Figure 2.

Establishment of TNFRSF4 gene-specific mutated HSY cells (ex6 C7 cells) and HHV-6B permissivity. (A) Comparison of amino acid sequences and predicted transmembrane helices around the target region in TMHMM2.0 [41]. In ex6 C7 cells, a frameshift mutation near the N-terminus of the CD134 transmembrane region (left panel) led to translation of an amino acid sequence not capable of serving as a transmembrane region (right panels). (B) CD134 expression by HSY cells and ex6 C7 cells was analyzed by means of fluorescence-activated cell sorting analysis. (C) Viral RNA detection in ex6 C7 cells by RT-PCR. Cells were infected with HHV-6B HST and total RNA was extracted at 48 h post-infection. U91 (immediate early) and U100 (late) transcripts were detected. β-actin (ACTB) was used as an internal control.

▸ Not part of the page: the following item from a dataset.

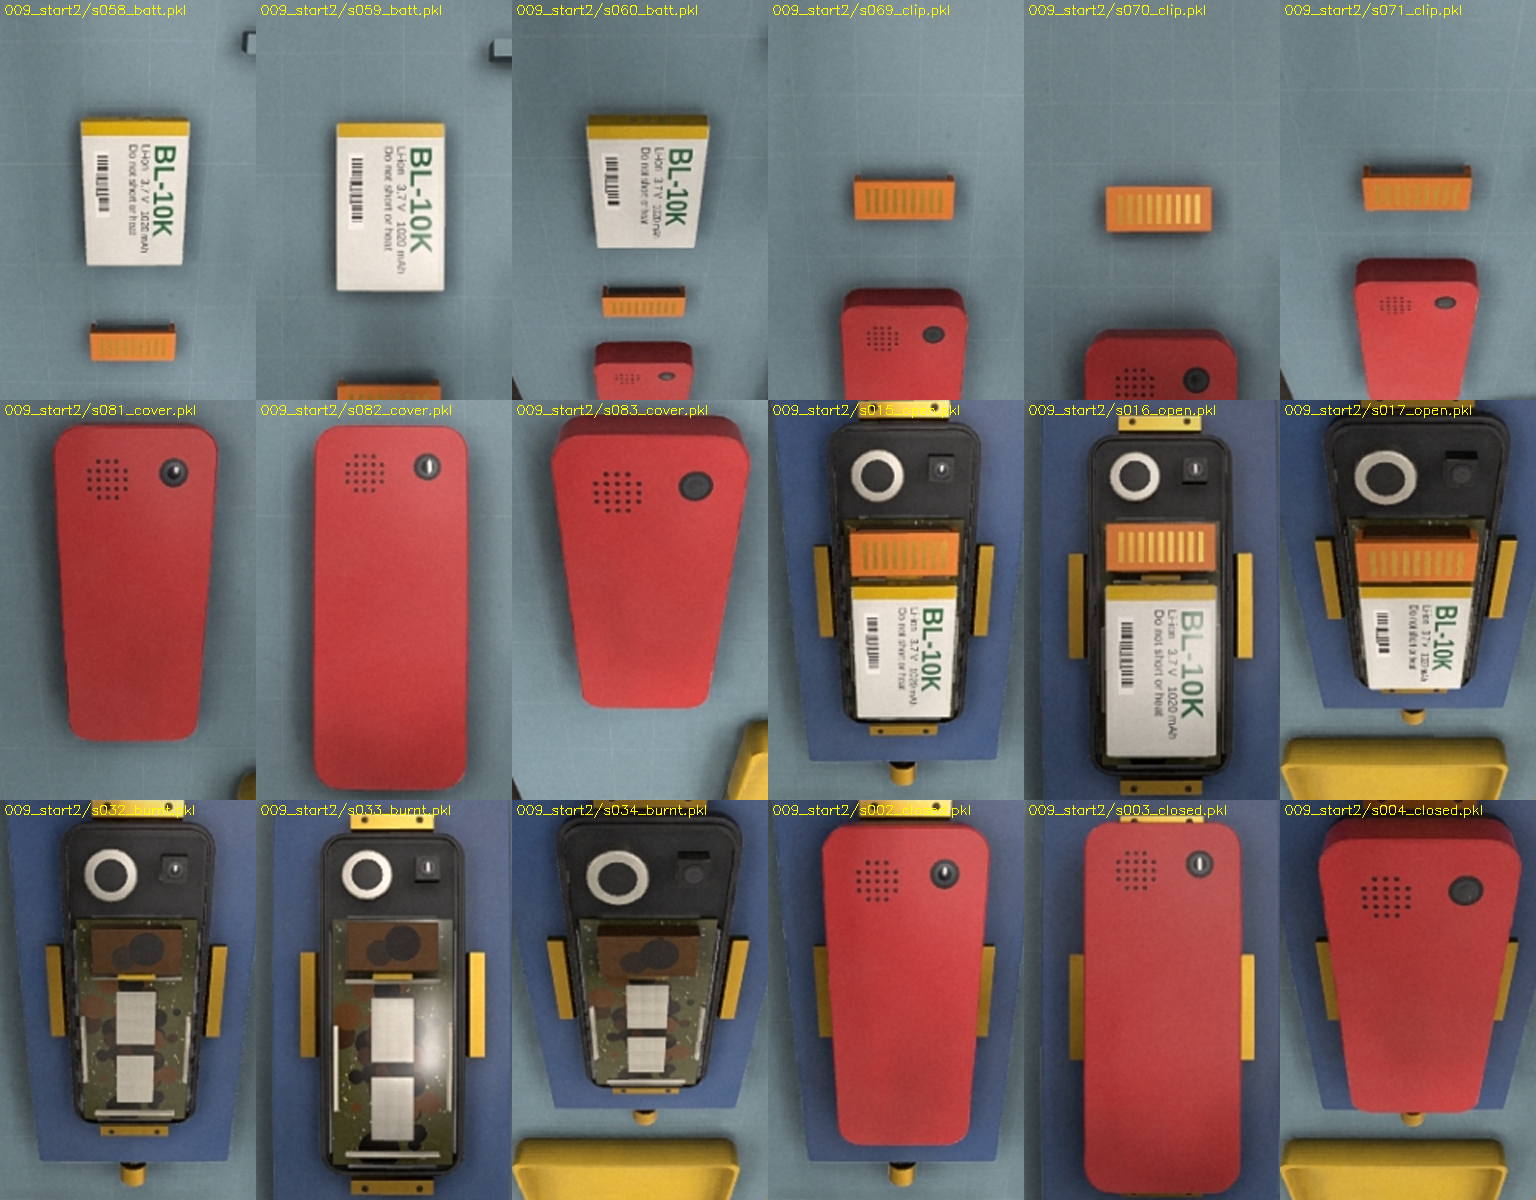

M, DNA ladder; -, mock-infected cells; +, HST-infected cells; N.C., no template control. (D) Viral antigen detection in ex6 C7 cells and HSY cells using immunofluorescence assay. Cells were infected with HHV-6B HST and treated with cold acetone at 48 h post-infection (left panel). HHV-6 p41 protein (red) was detected in both cell types. Nuclei of cells were stained with DAPI (blue). Scale bars represent 50 μm. Virus-infected cells (red) were counted (right panel). Error bars represent standard deviations (n = 3 per cell). Asterisks indicate statistical significance (**** p < 0.0001, Bonferroni’s multiple comparison test).